Connect with us

Sosial

Bayi 1 Bulan Meninggal Dunia Akibat Demam Berdarah

Diterbitkan

pada

Wonosari,(pidjar-com-525357.hostingersite.com)–Teror demam berdarah terus menghantui warga Gunungkidul. Hingga saat ini, kasus Demam Berdarah Dengue (DBD) di Gunungkidul setiap harinya terus meningkat tajam. Per Rabu (25/03/2020) sore lalu, data yang terlaporkan kasus yang terjadi mencapai 558 kasus. Dari jumlah tersebut, 4 orang dinyatakan meninggal dunia.

Informasi yang berhasil dihimpun, pasien keempat yang meninggal dunia yakni seorang bayi berusia 1 bulan. Ia semula dirawat di RSUD Wonosari dengan gejala DBD. Beberapa hari penanganan, kondisi bayi malang tersebut sempat mengalami perkembangan yang baik. Namun kemudian, kondisinya kembali turun hingga akhirnya dinyatakan meninggal dunia.

Kepala Dinas Kesehatan Gunungkidul, Dewi Irawaty mengungkapkan, pasien demam berdarah itu dinyatakan meninggal dunia pada tanggal 23 Maret 2020. Dengan demikian, hingga saat ini telah ada 4 orang yang meninggal dunia di Gunungkidul akibat gelombang penyakit demam berdarah.

Berita Lainnya  Satlantas Luncurkan Simbeku, Cek Mutasi BPKB Kini Bisa Secara Online

“Korban terakhir yang meninggal dunia berasal dari Kecamatan Semanu, pasien sempat dirawat di RSUD Wonosari,” kata Dewi Irawaty.

Adapun bedasarkan analisis yang dilakukan, yang bersangkutan mengalami Syndrome Syok Dengue (SSD). Di mana sindrom ini biasanya dialami oleh anak-anak yang terjangkit DBD. Dari dinas kesehatan, dan medis yang ada telah melakukan pengecekan lanjutan untuk mengetahui penyebab kematian.

Berdasarkan data yang ada, untuk pasien DBD yang meninggal dunia berasal dari Wonosari, Patuk, Playen dan yang terakhir Semanu. Namun demikian untuk kawasan endemis DBD disebut Dewi berada di Ponjong, Karangmojo, Wonosari dan Patuk. Laporan yang ada, untuk DBD sendiri meningkat drastis sejak Januari lalu dan tersebar di hampir 18 kecamatan.

Berita Lainnya  Dua Faktor Ini Disebut BPBD Jadi Penyebab Utama Rawannya Kawasan Gunungkidul Dari Bencana Tanah Longsor

“Edukasi pada masyarakat terus dilakukan, yang paling utama yakni Pemberantasan Sarang Nyamuk (PSN),” ujar dia.
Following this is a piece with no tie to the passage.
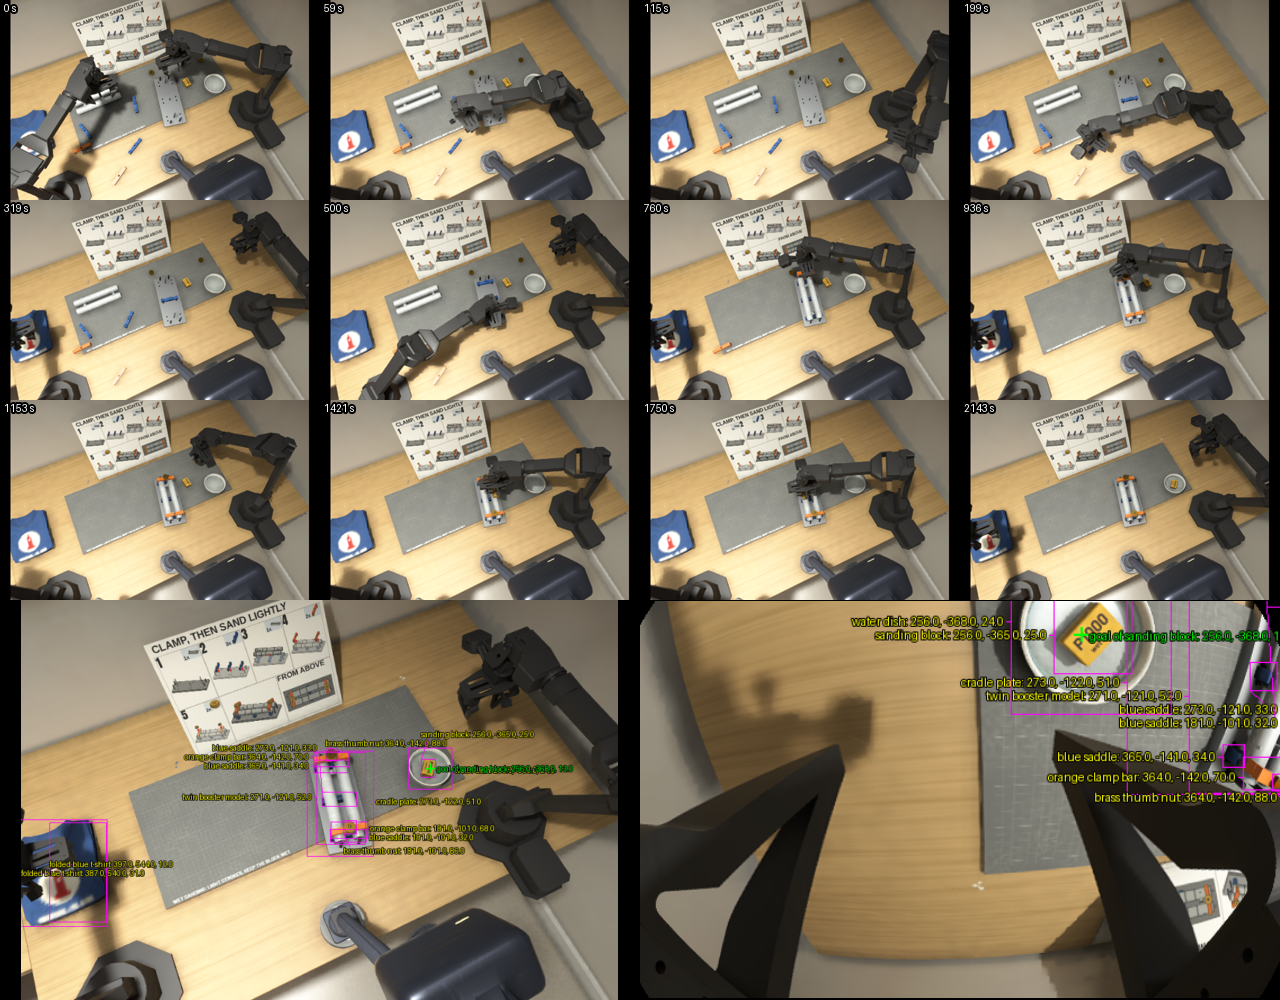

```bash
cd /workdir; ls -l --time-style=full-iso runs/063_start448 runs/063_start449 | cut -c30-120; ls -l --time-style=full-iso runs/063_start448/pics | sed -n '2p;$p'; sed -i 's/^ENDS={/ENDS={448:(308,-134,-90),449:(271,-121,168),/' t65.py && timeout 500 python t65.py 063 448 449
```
Menurut Dewi, untuk upaya fogging sediri dianggap kurang efektif. Meski begitu pemerintah tetap melakukannya pada titik-titik orang yang mengalami penyakit demam berdarah.

“Kalau foging kan sebenarnya hanya bertahan 3 hari. Itu sama dengan obat nyamuk hanya membunuh nyamuk dewasa sementara untuk nyamuk yang kecil tidak mati terlebih yang masih berupa jentik,” tambahnya.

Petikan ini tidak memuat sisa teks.